Эта веселость и легкость передались Павлу. С нею он испытал острое чувство свободы, вырывавшее его из прошлого и будущего, оставляя только настоящее. Фира заслонила собой всё, что прежде казалось ему важным.

Они стали встречаться почти ежедневно, иногда Павел придумывал ночной рейс в аэропорт (деньги откладывал заранее, чтобы жена не догадалась) и оставался у Фиры до рассвета. За ночь, он, сорокалетний, любил её по десять раз, и каждый был, как первый. Такого с ним прежде не случалось.

Паша никогда перед женщинами не робел, что в них особенного? Они существовали известно для чего. Но Фира творила с ним что-то непонятное. Казалось, тело его переставало жить привычной жизнью, делалось сильным и незнакомым, способным на такие дела, что раньше и не снились. Когда Фира раздевалась, обнажая канапушки на плечах и розовой спине, Пашу от страсти начинал бить озноб.

В общем, Фира была другая, ни на кого не похожая. Какая? А кто её знает. Только жизнь без неё останавливалась.

Первое время Павел не страдал от двойной семейной бухгалтерии. Ну, жена, ну, баба на стороне, эка невидаль! Дома всё оставалось по-прежнему: материальные заботы, дети, хозяйство. Правда, спать с женой, даже изредка, он заставлял себя с трудом, а потому придумал шоферскую болезнь – радикулит. Ложился в постель кряхтя, Саша сочувствовала и с ласками не лезла.

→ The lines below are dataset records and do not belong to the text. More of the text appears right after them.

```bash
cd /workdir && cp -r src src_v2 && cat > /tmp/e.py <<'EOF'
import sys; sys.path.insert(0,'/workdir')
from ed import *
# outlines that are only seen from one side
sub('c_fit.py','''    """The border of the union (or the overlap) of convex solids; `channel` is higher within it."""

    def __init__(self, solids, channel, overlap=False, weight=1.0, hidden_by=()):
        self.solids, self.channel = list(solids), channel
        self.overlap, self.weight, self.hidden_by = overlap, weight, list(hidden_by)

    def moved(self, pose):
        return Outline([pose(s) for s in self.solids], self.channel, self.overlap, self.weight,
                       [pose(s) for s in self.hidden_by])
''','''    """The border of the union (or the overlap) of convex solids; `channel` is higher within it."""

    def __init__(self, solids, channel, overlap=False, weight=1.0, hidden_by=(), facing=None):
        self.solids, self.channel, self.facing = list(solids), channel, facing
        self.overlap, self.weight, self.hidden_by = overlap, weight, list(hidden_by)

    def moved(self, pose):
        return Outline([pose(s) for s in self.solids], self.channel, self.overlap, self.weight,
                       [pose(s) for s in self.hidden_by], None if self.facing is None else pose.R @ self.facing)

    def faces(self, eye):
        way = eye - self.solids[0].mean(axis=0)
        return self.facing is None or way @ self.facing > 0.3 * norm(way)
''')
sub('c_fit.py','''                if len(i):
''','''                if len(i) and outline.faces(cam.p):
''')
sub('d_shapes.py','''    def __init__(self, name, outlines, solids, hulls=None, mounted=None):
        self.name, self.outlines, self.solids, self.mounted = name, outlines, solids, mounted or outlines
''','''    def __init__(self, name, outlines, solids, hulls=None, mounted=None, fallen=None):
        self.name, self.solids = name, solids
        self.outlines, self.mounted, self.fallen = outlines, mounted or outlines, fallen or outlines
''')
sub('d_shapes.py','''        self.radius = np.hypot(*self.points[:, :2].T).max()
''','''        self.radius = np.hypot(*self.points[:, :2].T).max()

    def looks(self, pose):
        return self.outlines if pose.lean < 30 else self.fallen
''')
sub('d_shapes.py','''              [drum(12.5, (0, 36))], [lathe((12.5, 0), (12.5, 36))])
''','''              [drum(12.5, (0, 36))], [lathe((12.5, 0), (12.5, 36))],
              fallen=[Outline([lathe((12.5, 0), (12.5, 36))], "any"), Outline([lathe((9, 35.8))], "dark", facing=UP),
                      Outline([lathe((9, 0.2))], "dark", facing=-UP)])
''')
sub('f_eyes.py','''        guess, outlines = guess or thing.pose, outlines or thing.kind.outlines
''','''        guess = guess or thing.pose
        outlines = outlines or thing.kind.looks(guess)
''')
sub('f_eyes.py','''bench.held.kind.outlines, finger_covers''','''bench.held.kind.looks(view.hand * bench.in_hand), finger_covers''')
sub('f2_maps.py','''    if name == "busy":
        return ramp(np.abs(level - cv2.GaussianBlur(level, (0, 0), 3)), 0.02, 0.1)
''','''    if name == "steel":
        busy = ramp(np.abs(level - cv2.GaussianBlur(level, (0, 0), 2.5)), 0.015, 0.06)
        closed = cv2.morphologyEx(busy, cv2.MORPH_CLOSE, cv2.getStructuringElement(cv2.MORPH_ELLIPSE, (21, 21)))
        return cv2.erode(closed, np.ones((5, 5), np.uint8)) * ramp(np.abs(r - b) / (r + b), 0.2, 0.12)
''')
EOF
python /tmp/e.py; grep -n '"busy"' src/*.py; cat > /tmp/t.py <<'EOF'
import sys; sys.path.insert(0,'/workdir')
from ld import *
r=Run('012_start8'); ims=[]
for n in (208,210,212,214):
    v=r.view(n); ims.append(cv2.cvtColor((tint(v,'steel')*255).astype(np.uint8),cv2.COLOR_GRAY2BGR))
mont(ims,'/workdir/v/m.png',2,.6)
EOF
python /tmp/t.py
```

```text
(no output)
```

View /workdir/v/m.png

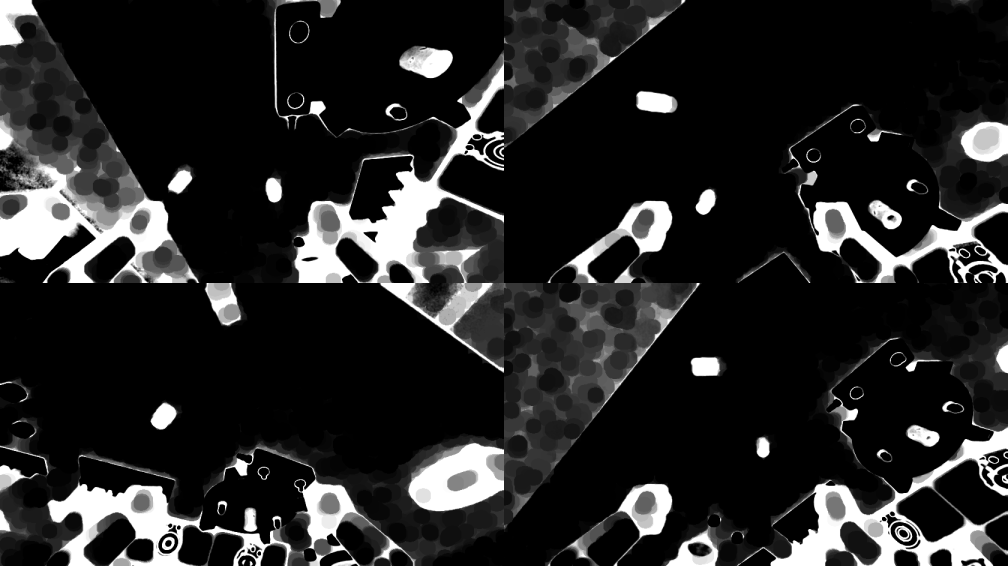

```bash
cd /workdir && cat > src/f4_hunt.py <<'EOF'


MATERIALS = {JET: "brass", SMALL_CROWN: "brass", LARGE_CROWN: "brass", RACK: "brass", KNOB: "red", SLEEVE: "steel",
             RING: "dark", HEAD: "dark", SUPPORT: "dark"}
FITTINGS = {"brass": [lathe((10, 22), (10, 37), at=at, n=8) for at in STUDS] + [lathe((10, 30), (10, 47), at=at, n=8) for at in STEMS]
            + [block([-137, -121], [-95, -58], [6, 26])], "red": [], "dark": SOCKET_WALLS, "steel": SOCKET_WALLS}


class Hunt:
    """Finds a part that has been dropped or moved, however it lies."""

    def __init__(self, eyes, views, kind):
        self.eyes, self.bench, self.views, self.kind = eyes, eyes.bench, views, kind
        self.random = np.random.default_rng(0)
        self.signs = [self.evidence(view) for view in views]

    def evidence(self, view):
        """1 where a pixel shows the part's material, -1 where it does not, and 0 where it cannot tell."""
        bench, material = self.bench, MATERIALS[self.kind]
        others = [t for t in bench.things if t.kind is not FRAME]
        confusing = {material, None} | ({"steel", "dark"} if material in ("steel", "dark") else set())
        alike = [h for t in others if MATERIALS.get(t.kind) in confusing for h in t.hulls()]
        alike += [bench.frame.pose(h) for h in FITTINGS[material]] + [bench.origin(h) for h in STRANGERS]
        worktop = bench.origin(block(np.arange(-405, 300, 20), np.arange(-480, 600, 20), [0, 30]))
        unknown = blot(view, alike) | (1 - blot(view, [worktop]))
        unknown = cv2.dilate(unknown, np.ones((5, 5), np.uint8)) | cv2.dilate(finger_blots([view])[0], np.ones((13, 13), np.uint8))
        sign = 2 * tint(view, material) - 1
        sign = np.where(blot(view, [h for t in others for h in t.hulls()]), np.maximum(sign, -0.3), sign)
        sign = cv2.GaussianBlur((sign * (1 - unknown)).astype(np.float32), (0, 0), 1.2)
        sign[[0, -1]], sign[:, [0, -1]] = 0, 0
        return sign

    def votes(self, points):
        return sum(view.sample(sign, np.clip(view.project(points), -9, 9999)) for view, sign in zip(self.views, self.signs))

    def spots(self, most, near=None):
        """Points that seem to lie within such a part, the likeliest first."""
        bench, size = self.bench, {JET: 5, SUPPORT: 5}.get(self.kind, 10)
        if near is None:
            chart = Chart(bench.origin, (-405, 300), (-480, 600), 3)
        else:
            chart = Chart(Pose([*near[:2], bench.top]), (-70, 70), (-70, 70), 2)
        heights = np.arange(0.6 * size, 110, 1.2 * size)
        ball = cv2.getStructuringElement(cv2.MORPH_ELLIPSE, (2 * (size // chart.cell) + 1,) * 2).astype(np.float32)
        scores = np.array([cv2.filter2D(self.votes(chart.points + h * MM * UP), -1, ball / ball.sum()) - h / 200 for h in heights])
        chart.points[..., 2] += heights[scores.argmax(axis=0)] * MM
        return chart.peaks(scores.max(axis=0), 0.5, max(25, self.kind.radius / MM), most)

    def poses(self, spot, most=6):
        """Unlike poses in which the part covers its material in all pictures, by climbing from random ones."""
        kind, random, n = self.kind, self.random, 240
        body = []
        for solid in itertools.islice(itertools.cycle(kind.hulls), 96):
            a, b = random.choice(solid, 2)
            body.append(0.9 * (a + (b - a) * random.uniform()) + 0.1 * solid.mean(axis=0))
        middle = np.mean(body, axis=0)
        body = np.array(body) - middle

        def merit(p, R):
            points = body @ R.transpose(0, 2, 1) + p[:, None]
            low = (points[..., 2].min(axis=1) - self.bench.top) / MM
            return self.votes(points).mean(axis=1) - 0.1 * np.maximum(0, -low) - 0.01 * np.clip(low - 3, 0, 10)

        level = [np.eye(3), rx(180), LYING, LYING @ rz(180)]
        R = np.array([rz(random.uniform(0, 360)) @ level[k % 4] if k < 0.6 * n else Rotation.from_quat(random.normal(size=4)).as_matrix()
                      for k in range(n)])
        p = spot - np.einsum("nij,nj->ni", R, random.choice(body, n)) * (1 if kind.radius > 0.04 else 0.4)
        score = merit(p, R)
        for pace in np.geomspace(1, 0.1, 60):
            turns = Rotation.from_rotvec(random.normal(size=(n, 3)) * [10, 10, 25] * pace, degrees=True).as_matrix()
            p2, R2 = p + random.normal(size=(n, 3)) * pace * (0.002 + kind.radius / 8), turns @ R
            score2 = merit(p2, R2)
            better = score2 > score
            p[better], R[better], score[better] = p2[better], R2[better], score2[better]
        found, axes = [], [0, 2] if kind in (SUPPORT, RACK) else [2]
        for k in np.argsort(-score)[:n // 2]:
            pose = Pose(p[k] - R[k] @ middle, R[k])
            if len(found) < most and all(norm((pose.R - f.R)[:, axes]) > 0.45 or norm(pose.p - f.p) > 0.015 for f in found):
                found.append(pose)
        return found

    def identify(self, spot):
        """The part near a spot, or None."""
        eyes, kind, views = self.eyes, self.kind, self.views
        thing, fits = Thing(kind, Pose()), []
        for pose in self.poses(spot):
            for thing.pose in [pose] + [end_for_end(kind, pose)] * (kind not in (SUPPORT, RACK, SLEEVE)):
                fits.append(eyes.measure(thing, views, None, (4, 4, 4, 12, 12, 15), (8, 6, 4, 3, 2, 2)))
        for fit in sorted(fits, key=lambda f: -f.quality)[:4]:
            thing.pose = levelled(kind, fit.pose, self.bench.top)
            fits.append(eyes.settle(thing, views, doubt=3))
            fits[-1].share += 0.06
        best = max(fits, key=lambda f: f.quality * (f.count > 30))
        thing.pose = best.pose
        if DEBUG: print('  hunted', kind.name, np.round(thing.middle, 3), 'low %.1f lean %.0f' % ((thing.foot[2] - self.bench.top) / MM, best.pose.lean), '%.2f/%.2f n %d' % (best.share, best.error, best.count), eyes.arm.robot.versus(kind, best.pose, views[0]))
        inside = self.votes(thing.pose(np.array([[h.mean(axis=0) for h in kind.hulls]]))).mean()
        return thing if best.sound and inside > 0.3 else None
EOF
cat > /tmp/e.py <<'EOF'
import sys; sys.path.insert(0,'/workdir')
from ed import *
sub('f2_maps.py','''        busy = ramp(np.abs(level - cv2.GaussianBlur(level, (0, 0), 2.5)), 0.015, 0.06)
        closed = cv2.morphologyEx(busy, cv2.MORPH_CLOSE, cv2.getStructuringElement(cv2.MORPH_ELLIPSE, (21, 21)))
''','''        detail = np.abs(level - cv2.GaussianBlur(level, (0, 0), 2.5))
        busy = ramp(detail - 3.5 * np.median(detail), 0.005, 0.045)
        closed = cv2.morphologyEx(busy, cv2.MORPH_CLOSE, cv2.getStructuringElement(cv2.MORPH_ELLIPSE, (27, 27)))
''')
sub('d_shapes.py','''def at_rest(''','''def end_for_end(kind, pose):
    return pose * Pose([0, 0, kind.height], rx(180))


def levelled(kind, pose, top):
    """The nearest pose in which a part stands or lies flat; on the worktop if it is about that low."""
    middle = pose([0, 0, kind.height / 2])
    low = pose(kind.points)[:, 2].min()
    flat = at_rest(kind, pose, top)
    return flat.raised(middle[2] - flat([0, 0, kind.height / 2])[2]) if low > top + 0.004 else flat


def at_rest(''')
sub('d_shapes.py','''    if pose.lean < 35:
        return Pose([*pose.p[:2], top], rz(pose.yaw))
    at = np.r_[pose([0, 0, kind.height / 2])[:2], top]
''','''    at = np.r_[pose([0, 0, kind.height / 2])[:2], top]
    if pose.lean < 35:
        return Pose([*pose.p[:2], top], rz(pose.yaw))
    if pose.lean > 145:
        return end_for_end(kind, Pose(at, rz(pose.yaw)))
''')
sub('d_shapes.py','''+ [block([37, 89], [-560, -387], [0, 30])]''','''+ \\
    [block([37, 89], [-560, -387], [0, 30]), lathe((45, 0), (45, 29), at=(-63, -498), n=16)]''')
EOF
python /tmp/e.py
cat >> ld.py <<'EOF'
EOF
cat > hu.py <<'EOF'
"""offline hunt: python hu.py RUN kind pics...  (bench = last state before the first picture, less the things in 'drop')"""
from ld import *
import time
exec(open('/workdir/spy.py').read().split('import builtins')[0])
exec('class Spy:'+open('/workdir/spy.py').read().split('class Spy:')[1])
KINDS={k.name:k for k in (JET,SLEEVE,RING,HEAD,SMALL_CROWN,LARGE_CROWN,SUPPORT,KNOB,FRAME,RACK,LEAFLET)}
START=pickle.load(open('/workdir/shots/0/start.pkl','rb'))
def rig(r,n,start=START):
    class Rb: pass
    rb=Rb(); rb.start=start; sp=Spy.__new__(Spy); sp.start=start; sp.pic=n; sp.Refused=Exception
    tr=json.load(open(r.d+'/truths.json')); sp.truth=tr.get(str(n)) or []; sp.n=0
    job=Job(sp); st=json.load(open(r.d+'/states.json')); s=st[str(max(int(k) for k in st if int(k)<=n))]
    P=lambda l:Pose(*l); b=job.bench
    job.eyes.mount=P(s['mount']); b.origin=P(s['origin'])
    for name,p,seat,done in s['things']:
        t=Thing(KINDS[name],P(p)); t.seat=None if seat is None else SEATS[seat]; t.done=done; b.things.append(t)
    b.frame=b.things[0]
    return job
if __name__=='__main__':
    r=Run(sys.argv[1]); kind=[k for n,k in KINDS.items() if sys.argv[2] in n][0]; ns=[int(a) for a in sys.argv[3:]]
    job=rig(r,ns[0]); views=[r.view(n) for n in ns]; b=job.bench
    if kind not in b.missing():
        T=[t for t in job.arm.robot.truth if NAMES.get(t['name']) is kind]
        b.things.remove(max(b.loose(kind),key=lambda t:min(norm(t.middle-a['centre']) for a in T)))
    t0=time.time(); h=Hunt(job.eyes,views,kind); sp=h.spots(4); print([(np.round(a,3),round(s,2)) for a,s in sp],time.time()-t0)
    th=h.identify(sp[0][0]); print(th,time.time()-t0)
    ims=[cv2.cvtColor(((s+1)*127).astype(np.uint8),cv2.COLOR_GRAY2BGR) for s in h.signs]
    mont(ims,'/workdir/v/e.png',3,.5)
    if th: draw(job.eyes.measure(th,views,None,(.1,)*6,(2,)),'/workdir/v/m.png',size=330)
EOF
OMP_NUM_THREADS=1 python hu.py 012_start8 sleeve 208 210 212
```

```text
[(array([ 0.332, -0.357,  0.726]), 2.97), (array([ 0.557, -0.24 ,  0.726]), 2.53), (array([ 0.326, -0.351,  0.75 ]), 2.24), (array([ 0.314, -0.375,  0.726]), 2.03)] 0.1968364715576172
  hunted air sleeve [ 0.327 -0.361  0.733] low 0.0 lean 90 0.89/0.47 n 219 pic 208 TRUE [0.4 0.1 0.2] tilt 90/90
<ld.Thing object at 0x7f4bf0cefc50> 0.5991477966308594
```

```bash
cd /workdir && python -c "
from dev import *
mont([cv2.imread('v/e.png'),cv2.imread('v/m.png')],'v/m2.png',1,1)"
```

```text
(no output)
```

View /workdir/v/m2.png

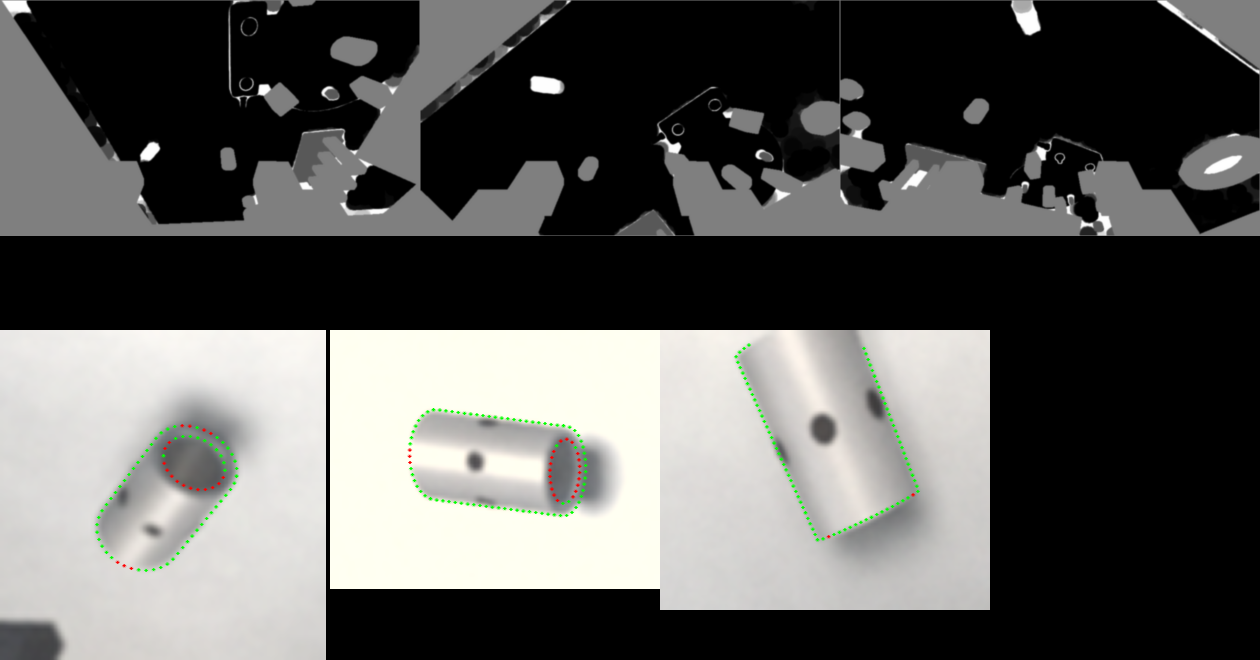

Окно Фириной комнаты выходило на автостоянку, от которой её отделял узкий палисадник из вьющихся роз. Как-то Паша сиганул впопыхах и зацепился рукавом.

– Ты где так порвался? – спросила дома Саша.

– Не знаю. Рубаха, наверно, ветхая.

– Нет, крепкая ещё, два года, как купили, – сказала Саша. – Я заштопаю.

Павел выхватил из рук жены испорченную сорочку, просунул в дырку палец, разорвал одежку пополам и полез в шкаф за другой.

Саша сначала охнула, потом запротестовала: – Новую на работу жалко!